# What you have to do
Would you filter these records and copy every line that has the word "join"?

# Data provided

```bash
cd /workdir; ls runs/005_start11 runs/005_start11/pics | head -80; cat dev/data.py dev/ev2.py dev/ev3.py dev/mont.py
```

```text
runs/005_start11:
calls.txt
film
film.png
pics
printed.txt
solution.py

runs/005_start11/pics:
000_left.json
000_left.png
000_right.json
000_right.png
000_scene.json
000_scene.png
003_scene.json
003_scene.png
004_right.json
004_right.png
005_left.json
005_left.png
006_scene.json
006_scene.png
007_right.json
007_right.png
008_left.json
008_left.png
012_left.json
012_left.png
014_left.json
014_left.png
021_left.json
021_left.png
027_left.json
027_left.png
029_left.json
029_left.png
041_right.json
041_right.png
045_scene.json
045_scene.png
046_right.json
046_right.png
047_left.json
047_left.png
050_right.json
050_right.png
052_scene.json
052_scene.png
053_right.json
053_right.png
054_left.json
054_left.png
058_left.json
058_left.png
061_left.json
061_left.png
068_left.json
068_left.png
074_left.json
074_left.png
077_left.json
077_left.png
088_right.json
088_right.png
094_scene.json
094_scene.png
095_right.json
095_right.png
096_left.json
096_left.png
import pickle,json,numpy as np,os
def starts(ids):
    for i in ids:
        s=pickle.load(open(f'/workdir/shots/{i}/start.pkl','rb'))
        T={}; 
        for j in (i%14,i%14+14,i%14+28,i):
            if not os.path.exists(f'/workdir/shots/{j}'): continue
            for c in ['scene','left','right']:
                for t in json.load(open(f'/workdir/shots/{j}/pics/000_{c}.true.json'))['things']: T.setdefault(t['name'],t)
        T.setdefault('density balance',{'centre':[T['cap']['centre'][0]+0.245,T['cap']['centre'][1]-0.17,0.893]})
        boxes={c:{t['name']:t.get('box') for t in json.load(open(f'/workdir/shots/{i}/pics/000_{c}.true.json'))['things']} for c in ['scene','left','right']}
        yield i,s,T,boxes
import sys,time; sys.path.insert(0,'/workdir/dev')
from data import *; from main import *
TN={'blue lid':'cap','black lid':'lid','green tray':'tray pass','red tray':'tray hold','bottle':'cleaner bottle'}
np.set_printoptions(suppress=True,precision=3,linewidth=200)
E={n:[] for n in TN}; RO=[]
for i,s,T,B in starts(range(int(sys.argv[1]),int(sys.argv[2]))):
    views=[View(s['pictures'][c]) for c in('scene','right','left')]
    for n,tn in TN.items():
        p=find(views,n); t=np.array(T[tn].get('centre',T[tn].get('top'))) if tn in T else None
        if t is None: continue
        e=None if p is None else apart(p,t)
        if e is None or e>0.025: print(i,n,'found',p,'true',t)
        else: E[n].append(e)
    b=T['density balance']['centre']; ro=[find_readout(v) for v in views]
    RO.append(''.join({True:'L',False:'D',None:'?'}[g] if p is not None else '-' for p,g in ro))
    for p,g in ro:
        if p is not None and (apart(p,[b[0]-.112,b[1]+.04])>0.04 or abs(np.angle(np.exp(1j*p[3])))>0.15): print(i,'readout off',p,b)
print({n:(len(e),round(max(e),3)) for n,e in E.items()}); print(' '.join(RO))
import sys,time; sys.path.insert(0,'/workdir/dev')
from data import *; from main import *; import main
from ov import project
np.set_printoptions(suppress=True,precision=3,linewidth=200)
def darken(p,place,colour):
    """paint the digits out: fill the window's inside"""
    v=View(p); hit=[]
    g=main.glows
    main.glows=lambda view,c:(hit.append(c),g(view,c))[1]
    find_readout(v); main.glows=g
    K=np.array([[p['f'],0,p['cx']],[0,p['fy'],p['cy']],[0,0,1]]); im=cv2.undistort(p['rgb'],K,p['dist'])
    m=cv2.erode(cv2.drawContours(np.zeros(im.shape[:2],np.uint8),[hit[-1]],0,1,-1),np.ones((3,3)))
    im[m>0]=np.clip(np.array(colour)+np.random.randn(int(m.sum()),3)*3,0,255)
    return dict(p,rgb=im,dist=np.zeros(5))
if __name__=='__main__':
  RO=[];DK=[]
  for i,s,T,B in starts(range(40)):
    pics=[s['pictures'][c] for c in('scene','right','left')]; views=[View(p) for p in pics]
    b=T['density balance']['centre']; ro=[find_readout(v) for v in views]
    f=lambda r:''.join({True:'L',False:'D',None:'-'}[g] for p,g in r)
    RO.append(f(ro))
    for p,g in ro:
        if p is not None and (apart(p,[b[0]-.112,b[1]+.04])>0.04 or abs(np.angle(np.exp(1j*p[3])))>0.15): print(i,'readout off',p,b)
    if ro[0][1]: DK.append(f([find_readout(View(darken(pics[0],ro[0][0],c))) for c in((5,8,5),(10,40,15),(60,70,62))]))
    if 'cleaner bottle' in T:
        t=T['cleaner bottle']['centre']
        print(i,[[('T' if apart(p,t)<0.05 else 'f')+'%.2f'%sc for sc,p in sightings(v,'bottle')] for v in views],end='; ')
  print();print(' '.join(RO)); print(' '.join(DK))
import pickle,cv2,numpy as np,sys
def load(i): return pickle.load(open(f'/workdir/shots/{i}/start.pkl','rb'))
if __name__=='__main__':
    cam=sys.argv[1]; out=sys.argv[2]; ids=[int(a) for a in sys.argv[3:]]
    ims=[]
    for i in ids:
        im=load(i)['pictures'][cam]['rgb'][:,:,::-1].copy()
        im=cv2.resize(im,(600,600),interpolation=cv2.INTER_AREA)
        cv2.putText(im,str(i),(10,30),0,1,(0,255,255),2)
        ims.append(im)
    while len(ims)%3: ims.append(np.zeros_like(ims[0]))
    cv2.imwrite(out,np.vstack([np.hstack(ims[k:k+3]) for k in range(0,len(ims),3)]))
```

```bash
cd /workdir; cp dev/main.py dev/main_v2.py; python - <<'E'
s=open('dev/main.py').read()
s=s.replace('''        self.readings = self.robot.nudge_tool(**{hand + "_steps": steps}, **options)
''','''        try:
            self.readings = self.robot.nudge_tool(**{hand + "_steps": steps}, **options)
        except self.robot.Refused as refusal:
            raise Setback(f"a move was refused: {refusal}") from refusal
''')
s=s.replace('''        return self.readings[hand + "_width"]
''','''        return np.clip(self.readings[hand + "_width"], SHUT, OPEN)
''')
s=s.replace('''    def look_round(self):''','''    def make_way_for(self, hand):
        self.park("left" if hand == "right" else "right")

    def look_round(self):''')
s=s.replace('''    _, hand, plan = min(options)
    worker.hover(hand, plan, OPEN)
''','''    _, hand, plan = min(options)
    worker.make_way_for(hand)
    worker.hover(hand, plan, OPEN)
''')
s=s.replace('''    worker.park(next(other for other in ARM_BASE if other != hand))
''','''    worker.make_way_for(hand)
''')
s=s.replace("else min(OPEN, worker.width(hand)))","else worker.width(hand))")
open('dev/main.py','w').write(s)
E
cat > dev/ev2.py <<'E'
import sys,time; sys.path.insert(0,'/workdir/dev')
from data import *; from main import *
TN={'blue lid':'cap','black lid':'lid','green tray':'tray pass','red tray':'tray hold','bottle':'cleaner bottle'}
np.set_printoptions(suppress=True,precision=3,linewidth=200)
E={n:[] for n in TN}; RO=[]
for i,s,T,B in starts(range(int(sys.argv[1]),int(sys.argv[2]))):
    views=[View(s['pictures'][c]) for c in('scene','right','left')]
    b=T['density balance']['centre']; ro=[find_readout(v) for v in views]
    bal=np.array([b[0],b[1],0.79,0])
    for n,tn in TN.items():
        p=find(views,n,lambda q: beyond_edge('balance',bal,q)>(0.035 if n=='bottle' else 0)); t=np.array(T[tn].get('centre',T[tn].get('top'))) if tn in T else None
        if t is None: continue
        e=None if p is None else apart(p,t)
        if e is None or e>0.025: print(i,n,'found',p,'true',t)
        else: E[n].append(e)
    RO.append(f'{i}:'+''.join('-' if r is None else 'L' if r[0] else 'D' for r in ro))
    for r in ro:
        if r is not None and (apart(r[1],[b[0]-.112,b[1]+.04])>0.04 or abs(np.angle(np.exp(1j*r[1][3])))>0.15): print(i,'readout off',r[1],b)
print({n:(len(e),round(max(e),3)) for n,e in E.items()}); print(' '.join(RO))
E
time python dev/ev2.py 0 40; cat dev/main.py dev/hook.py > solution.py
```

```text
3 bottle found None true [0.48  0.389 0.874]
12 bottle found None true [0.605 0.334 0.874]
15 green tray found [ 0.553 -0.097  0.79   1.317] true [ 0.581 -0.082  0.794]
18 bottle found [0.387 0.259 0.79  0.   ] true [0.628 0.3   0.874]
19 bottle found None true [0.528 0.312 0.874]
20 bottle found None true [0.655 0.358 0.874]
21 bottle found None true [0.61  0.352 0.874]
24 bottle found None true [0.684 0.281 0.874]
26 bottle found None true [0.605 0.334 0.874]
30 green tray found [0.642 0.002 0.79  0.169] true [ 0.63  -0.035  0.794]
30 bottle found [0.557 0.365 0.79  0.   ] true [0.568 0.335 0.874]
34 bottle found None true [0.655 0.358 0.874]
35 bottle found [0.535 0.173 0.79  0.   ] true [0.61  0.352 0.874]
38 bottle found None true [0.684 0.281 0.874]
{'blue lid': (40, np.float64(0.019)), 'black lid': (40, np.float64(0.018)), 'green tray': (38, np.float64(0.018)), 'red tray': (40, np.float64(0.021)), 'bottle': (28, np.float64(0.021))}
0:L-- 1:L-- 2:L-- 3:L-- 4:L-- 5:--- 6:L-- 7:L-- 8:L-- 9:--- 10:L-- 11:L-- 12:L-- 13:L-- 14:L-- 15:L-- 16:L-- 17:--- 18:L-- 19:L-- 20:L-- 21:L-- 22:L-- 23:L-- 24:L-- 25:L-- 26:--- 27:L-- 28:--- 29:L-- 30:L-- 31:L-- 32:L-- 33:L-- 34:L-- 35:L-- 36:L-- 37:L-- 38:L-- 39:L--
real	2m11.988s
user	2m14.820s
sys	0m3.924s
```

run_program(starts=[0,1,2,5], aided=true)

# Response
    RO.append(''.join({True:'L',False:'D',None:'?'}[g] if p is not None else '-' for p,g in ro))
print({n:(len(e),round(max(e),3)) for n,e in E.items()}); print(' '.join(RO))
    f=lambda r:''.join({True:'L',False:'D',None:'-'}[g] for p,g in r)
  print();print(' '.join(RO)); print(' '.join(DK))
    RO.append(f'{i}:'+''.join('-' if r is None else 'L' if r[0] else 'D' for r in ro))
print({n:(len(e),round(max(e),3)) for n,e in E.items()}); print(' '.join(RO))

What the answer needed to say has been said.